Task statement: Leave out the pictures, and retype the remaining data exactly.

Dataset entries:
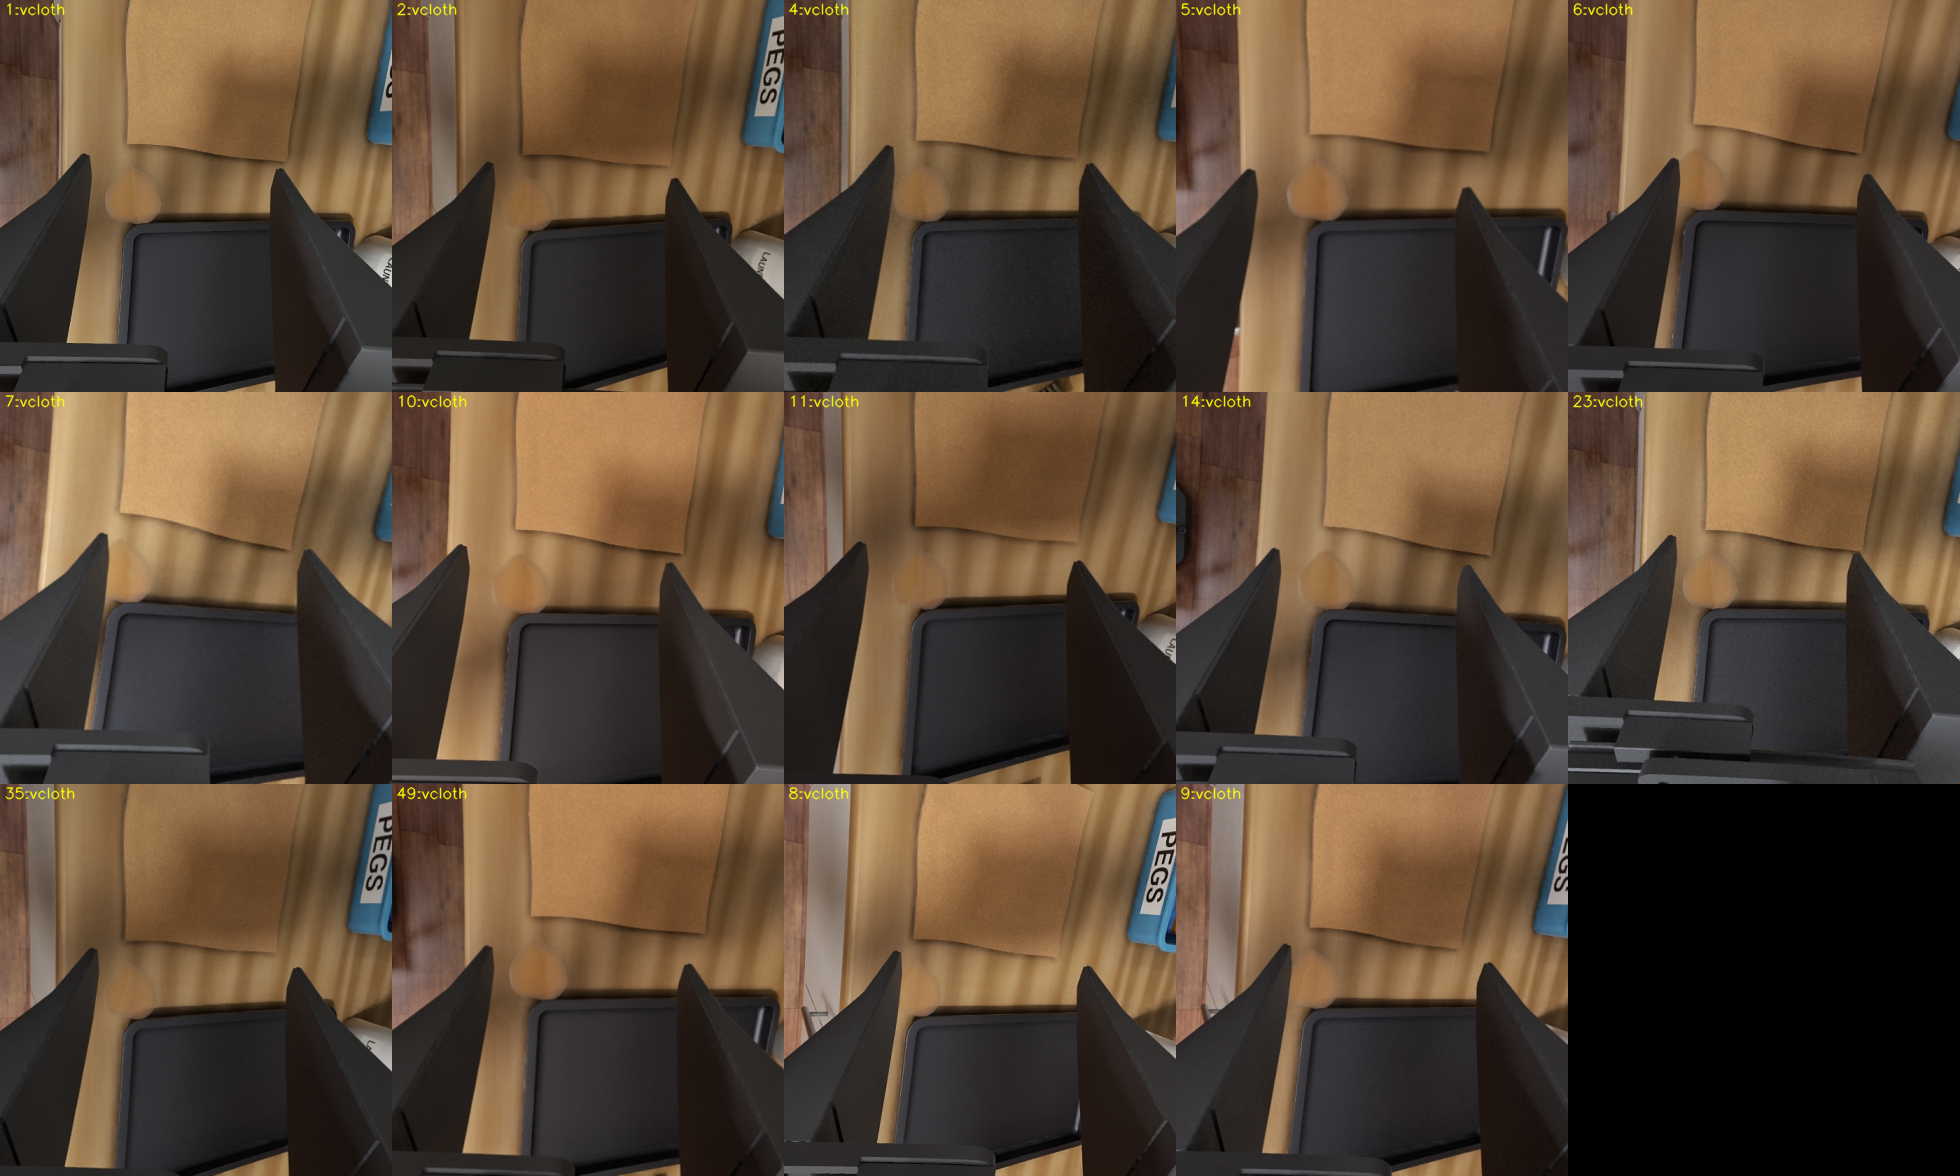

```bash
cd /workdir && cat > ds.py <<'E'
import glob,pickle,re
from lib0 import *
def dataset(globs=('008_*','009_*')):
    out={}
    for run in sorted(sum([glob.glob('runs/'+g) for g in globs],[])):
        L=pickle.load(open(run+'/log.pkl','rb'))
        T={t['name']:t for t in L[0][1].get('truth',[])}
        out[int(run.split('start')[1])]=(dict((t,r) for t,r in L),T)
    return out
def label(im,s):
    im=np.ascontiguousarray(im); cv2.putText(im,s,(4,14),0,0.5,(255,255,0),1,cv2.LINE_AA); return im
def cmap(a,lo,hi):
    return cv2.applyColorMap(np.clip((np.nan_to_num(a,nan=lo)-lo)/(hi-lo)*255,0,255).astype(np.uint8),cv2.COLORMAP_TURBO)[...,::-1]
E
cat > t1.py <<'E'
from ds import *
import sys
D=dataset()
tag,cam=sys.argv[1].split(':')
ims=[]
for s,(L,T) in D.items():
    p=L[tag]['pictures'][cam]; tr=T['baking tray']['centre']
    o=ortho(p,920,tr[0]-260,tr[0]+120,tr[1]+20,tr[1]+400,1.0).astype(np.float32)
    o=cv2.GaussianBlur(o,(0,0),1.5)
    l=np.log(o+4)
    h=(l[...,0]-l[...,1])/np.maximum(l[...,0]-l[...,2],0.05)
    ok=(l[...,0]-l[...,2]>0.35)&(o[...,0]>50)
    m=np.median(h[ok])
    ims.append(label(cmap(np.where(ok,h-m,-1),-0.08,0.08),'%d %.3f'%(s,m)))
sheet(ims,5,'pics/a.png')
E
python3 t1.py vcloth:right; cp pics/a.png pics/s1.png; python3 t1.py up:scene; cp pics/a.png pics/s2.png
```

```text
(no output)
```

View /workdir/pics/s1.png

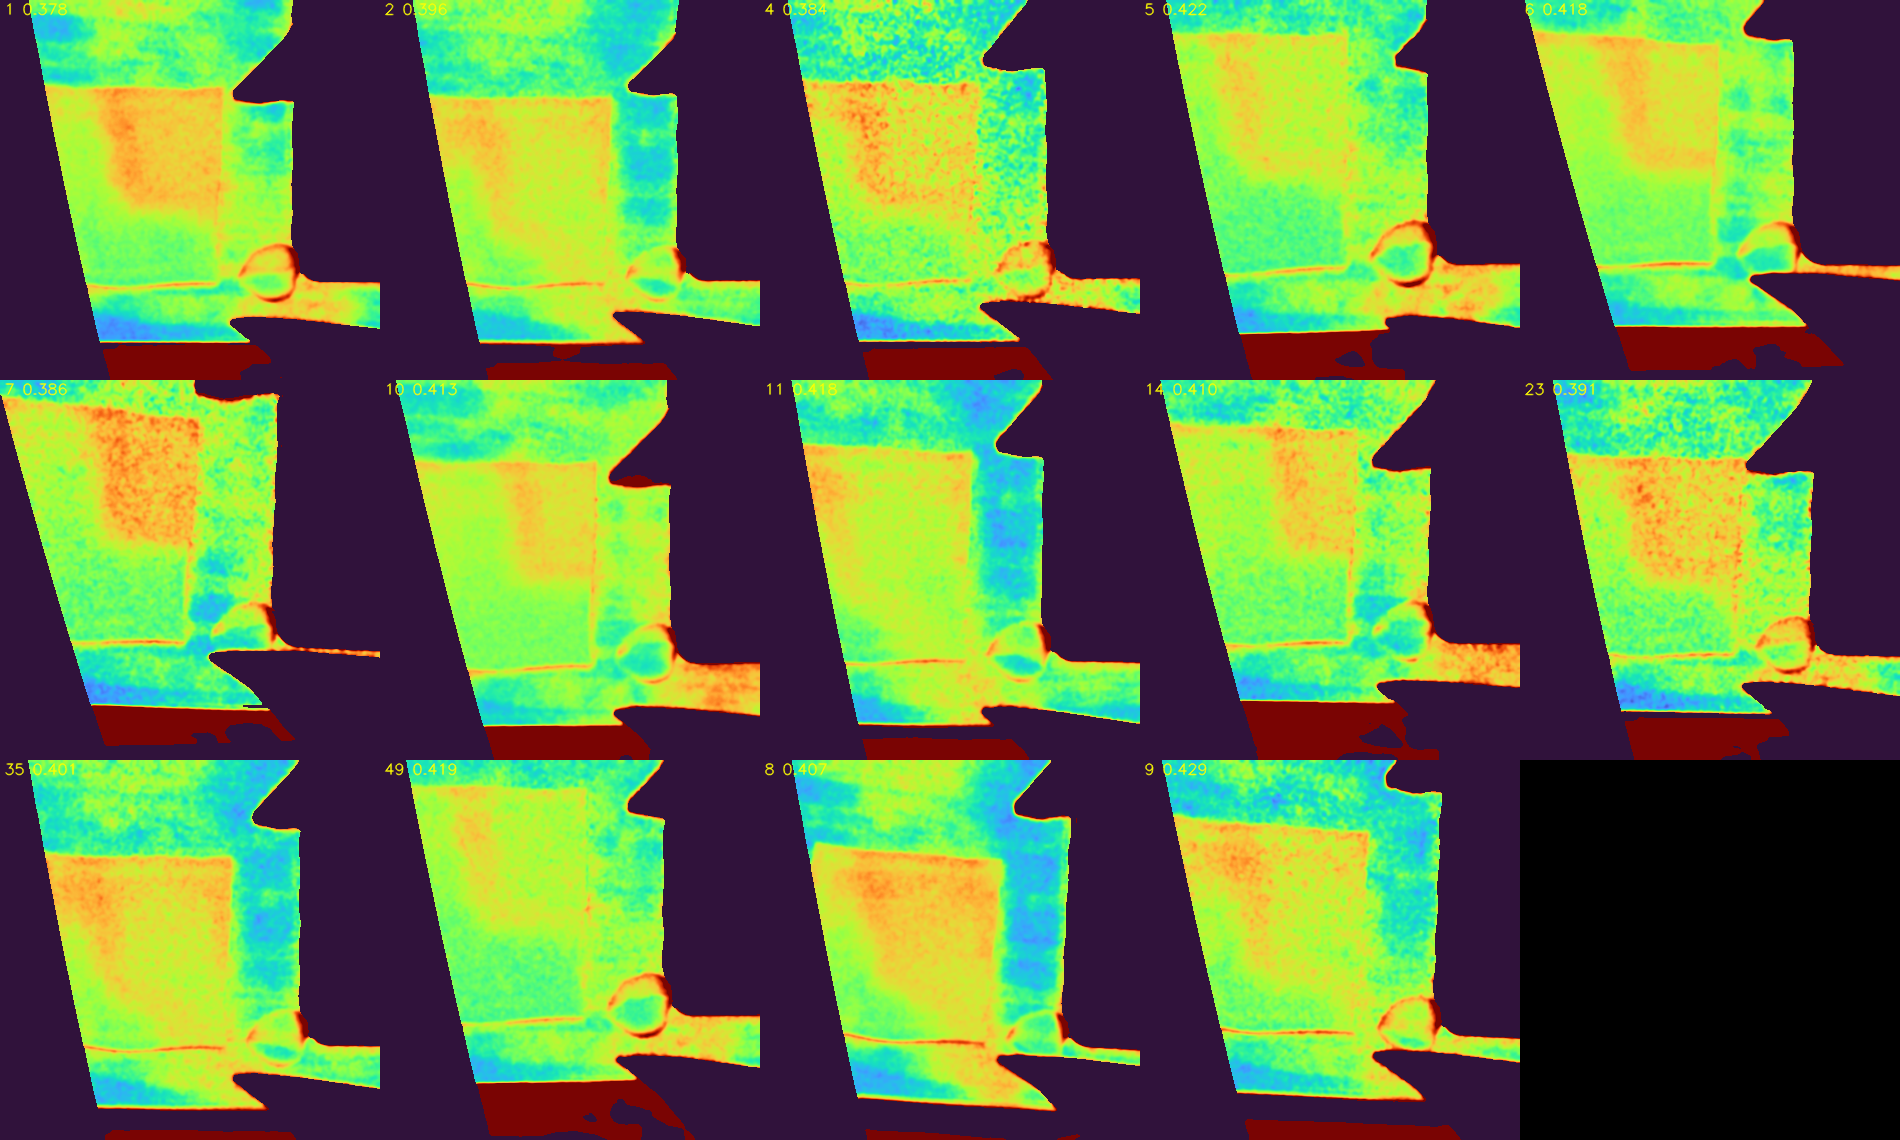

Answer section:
```bash
cd /workdir && cat > ds.py <<'E'
import glob,pickle,re
from lib0 import *
def dataset(globs=('008_*','009_*')):
    out={}
    for run in sorted(sum([glob.glob('runs/'+g) for g in globs],[])):
        L=pickle.load(open(run+'/log.pkl','rb'))
        T={t['name']:t for t in L[0][1].get('truth',[])}
        out[int(run.split('start')[1])]=(dict((t,r) for t,r in L),T)
    return out
def label(im,s):
    im=np.ascontiguousarray(im); cv2.putText(im,s,(4,14),0,0.5,(255,255,0),1,cv2.LINE_AA); return im
def cmap(a,lo,hi):
    return cv2.applyColorMap(np.clip((np.nan_to_num(a,nan=lo)-lo)/(hi-lo)*255,0,255).astype(np.uint8),cv2.COLORMAP_TURBO)[...,::-1]
E
cat > t1.py <<'E'
from ds import *
import sys
D=dataset()
tag,cam=sys.argv[1].split(':')
ims=[]
for s,(L,T) in D.items():
    p=L[tag]['pictures'][cam]; tr=T['baking tray']['centre']
    o=ortho(p,920,tr[0]-260,tr[0]+120,tr[1]+20,tr[1]+400,1.0).astype(np.float32)
    o=cv2.GaussianBlur(o,(0,0),1.5)
    l=np.log(o+4)
    h=(l[...,0]-l[...,1])/np.maximum(l[...,0]-l[...,2],0.05)
    ok=(l[...,0]-l[...,2]>0.35)&(o[...,0]>50)
    m=np.median(h[ok])
    ims.append(label(cmap(np.where(ok,h-m,-1),-0.08,0.08),'%d %.3f'%(s,m)))
sheet(ims,5,'pics/a.png')
E
python3 t1.py vcloth:right; cp pics/a.png pics/s1.png; python3 t1.py up:scene; cp pics/a.png pics/s2.png
```

```text
(no output)
```

View /workdir/pics/s1.png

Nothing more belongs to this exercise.